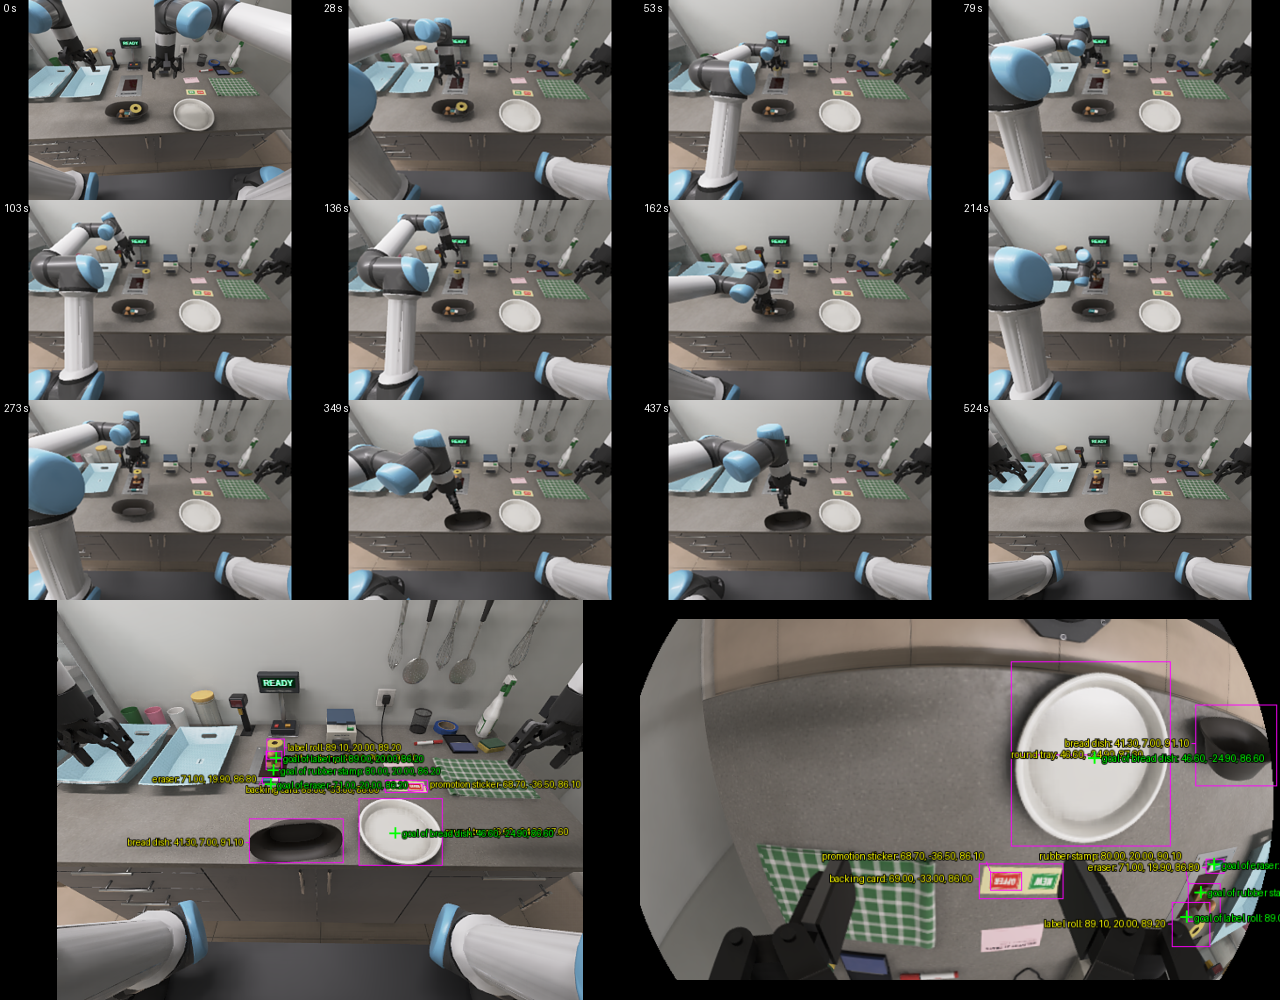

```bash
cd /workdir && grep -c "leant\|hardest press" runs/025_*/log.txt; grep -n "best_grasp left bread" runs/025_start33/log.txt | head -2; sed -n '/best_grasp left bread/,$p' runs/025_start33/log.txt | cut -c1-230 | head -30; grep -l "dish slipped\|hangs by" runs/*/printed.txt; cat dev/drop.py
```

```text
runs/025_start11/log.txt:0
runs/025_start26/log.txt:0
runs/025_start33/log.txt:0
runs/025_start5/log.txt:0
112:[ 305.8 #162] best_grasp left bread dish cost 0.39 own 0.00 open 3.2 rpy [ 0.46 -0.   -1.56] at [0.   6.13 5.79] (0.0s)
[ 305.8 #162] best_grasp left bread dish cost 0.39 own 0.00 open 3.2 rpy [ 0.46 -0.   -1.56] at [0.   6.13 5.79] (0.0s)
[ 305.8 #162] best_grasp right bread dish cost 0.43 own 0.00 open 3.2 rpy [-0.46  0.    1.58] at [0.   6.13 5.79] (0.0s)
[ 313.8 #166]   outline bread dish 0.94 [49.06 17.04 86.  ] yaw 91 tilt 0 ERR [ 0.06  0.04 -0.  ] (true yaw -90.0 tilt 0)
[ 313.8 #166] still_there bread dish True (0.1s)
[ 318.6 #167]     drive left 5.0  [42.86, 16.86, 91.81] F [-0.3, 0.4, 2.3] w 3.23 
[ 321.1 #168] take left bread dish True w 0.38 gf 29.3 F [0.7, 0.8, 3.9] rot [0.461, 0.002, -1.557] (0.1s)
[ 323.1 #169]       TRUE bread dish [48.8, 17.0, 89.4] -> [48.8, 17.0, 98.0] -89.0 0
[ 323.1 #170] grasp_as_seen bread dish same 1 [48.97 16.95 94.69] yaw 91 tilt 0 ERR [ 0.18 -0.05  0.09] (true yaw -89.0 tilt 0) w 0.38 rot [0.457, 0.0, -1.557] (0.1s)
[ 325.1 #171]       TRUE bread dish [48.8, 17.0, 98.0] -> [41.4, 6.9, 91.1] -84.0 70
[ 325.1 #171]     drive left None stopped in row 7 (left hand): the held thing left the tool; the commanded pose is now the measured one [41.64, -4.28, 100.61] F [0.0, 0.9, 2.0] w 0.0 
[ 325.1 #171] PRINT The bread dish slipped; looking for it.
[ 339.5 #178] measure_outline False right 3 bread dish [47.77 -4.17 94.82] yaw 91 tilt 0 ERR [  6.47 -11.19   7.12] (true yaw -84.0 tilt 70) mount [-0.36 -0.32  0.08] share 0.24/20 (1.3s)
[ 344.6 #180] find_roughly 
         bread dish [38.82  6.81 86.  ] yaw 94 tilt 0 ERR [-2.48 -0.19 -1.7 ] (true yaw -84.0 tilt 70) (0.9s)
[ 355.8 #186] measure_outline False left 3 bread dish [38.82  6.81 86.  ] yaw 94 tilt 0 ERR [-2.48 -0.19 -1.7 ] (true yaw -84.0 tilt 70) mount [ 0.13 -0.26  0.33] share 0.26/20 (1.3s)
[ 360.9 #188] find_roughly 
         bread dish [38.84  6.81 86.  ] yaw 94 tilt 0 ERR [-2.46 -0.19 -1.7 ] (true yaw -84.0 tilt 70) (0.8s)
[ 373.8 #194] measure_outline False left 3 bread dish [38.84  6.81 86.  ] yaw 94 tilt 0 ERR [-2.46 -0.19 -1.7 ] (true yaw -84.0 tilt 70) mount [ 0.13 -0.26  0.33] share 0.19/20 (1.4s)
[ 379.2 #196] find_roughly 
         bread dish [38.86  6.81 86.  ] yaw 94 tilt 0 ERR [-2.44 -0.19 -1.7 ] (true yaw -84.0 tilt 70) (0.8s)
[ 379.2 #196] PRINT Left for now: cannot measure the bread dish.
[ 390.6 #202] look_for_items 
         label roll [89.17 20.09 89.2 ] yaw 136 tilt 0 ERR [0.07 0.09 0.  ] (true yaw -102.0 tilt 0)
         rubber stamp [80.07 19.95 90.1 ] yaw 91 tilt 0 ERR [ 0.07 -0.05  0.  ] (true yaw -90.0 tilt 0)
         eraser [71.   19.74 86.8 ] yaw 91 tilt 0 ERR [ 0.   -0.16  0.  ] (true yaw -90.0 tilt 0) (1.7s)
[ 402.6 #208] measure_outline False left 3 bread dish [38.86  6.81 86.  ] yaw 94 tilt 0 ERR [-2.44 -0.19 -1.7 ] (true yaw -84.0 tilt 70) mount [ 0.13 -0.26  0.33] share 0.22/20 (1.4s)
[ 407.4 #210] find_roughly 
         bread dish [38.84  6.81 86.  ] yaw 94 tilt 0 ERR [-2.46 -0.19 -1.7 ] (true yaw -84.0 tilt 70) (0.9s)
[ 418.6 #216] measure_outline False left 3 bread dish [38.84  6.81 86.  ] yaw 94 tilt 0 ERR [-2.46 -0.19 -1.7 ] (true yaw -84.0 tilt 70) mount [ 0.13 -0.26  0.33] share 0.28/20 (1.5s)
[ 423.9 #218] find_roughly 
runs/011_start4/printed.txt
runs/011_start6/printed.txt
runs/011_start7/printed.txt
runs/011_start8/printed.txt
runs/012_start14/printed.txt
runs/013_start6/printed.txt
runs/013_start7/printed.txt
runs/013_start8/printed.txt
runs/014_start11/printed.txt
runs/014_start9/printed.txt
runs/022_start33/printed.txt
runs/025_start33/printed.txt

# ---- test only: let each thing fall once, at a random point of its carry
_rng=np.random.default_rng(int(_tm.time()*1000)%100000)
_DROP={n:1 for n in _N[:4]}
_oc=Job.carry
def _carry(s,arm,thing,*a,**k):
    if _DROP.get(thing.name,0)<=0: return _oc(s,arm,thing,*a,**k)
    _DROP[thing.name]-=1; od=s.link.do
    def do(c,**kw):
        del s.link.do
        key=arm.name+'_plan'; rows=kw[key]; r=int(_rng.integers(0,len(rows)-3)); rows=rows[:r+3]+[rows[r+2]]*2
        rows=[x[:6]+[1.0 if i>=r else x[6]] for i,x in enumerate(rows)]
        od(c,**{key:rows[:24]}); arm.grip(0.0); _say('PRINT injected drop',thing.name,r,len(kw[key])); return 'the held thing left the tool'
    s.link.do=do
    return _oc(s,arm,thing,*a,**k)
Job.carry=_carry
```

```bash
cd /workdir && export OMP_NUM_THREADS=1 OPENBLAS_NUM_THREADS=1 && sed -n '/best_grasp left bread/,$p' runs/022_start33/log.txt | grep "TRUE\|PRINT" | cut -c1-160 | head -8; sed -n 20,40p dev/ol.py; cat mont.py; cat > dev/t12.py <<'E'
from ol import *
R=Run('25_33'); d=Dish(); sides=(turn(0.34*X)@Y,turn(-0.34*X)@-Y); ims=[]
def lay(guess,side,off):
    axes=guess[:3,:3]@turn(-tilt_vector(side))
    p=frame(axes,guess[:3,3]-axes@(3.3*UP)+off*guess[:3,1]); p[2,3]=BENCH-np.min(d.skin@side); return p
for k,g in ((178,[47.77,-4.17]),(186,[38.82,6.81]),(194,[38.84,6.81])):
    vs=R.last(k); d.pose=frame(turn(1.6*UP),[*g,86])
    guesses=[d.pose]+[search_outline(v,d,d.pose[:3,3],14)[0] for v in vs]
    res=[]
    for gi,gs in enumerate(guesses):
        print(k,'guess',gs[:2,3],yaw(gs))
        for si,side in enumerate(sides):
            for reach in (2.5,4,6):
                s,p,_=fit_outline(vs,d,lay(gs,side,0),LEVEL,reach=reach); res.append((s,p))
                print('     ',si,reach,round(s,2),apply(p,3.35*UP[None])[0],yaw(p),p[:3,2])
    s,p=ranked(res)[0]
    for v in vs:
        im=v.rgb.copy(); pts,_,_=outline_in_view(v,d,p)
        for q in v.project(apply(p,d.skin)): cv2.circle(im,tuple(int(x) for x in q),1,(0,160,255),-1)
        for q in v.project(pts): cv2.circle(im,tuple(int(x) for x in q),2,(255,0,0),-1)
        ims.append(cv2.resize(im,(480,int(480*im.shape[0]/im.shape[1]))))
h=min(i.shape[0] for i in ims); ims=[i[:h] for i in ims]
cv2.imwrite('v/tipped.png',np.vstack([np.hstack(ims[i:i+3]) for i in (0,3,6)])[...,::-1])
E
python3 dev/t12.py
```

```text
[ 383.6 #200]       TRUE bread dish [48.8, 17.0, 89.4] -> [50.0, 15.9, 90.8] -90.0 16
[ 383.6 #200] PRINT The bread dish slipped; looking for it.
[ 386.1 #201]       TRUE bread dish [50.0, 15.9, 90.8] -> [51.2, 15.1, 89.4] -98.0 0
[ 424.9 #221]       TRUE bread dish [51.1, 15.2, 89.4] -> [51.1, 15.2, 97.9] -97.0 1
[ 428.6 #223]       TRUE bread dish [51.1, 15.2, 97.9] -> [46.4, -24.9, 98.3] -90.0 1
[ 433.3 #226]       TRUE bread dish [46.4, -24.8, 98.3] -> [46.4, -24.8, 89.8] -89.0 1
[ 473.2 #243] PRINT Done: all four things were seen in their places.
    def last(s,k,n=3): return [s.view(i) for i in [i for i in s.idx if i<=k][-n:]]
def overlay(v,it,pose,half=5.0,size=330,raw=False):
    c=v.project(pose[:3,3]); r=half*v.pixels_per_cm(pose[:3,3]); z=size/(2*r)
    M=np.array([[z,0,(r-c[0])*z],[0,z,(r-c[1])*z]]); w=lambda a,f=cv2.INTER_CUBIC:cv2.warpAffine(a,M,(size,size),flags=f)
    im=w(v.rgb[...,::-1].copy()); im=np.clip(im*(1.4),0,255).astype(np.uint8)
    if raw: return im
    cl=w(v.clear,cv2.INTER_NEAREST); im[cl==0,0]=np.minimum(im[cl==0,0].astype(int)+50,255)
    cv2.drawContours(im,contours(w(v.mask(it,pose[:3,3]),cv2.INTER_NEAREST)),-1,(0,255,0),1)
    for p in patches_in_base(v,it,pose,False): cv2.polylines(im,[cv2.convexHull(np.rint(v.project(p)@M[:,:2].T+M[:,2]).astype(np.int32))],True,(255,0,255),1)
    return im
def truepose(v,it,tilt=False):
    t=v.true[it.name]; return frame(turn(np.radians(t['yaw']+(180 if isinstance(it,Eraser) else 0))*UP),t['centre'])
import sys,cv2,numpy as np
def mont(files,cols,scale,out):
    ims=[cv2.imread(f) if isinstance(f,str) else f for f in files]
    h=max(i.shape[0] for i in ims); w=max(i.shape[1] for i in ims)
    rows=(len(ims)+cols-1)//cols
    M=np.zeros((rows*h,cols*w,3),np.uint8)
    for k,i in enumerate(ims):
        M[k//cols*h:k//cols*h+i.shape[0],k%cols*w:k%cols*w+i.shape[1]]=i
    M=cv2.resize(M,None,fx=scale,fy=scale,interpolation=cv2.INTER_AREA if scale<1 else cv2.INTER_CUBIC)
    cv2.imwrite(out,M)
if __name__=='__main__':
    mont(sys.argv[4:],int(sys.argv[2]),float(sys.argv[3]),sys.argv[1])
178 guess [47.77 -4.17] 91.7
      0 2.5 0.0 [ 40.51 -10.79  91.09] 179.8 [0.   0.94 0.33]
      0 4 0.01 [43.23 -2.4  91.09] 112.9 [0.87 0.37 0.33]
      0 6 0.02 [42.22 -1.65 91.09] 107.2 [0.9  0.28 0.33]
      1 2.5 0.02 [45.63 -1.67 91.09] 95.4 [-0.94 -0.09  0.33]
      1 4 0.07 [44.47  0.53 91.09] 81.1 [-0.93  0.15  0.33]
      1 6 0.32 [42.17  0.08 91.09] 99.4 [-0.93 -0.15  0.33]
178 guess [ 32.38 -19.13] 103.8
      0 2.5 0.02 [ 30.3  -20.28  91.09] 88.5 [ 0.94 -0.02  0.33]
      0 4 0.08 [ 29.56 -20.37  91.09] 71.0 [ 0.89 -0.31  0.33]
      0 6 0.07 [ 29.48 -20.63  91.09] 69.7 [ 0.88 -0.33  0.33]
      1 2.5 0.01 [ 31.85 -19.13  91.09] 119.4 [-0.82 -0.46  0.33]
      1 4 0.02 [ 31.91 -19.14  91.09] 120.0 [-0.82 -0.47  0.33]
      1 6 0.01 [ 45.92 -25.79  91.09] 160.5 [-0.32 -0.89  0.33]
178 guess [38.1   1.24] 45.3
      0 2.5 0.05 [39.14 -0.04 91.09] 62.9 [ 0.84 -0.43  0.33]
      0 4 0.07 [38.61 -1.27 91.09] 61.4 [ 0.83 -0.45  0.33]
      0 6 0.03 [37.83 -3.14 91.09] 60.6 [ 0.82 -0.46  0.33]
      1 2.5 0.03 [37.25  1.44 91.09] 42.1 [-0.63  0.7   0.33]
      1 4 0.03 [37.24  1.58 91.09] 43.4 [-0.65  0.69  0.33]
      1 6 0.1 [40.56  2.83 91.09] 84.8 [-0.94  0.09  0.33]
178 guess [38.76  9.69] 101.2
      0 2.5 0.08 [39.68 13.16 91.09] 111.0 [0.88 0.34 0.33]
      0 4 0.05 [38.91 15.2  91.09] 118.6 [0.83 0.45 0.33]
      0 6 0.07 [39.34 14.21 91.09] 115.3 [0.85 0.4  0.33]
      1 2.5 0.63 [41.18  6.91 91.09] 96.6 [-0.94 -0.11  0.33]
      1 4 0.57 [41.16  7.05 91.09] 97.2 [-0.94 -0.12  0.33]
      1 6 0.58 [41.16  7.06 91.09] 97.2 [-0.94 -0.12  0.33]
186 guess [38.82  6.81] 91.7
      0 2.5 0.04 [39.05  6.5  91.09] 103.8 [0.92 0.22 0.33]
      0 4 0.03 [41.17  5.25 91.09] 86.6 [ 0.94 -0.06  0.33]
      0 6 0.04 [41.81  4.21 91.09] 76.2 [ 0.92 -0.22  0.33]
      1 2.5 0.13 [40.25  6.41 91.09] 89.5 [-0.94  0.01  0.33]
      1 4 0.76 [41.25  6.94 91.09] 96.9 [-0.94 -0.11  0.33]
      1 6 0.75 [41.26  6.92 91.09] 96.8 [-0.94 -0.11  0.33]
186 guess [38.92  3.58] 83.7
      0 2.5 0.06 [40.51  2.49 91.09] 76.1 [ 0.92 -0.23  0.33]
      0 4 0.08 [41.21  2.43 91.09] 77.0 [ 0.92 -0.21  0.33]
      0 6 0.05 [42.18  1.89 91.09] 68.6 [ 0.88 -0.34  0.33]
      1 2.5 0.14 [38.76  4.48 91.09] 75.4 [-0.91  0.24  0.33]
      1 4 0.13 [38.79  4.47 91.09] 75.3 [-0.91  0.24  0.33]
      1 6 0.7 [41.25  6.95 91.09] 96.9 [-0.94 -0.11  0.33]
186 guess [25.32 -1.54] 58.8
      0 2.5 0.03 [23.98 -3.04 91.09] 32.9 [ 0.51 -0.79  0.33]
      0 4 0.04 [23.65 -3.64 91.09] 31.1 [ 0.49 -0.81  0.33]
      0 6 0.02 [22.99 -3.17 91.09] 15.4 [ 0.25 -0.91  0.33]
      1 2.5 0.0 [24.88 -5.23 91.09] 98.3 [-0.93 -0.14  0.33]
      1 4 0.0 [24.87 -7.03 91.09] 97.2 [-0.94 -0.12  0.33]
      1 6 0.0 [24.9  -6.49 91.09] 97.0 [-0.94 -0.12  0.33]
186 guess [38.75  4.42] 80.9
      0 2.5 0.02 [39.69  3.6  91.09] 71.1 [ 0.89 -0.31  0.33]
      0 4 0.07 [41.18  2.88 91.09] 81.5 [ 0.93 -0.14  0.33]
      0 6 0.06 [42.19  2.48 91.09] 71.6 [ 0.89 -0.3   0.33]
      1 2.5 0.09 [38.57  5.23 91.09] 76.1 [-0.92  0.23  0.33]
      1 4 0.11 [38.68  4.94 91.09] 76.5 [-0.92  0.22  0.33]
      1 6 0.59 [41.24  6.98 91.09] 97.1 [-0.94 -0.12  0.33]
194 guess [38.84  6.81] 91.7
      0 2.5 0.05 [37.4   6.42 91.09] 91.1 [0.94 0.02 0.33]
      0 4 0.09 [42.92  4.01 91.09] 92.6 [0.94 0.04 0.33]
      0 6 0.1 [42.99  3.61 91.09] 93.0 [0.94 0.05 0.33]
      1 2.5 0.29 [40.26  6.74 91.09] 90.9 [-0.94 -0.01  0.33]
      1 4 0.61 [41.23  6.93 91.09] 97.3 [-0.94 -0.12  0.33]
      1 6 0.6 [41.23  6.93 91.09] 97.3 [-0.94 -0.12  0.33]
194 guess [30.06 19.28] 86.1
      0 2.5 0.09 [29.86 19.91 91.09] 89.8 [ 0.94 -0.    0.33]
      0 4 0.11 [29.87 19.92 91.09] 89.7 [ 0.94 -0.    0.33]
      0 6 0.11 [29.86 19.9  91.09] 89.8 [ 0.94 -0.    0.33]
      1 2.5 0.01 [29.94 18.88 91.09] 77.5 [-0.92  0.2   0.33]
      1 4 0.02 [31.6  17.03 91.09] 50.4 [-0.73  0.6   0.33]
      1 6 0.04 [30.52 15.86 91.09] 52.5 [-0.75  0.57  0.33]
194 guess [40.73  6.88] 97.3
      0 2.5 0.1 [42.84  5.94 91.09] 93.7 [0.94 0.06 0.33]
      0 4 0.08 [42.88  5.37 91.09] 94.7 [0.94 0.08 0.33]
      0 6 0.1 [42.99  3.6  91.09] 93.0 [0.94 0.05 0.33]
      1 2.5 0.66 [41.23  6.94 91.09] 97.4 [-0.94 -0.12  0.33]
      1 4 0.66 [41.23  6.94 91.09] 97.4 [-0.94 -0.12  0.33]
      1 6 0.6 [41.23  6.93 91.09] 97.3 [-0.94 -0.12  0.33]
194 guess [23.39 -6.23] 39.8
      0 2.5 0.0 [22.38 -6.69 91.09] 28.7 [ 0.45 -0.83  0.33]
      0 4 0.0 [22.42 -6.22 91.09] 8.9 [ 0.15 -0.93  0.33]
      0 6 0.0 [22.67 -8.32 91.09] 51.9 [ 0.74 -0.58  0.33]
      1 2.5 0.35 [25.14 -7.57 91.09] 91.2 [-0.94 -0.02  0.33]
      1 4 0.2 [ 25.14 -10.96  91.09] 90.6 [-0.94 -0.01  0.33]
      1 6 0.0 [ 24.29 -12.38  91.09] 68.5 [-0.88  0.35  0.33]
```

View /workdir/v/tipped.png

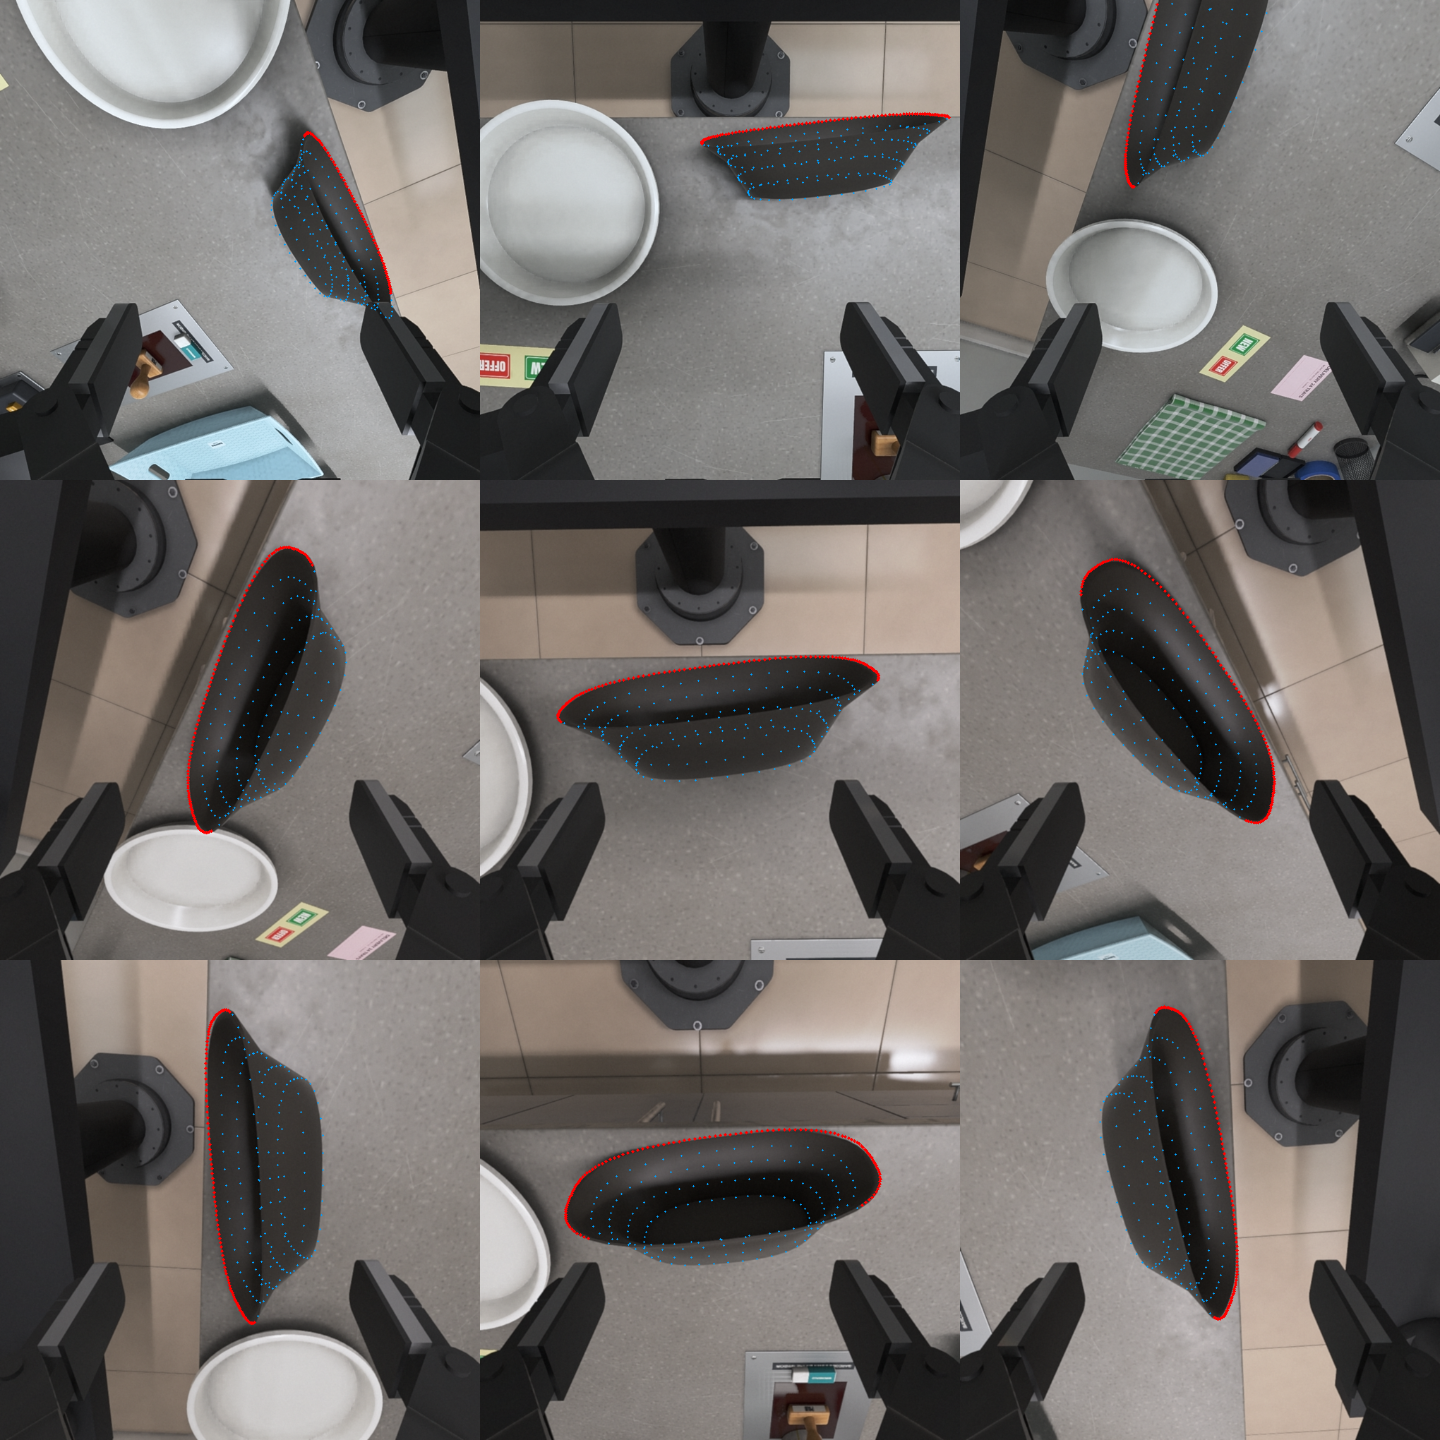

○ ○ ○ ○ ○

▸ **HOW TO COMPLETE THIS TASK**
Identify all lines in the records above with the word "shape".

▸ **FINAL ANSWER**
        ims.append(cv2.resize(im,(480,int(480*im.shape[0]/im.shape[1]))))
h=min(i.shape[0] for i in ims); ims=[i[:h] for i in ims]
    h=max(i.shape[0] for i in ims); w=max(i.shape[1] for i in ims)
        M[k//cols*h:k//cols*h+i.shape[0],k%cols*w:k%cols*w+i.shape[1]]=i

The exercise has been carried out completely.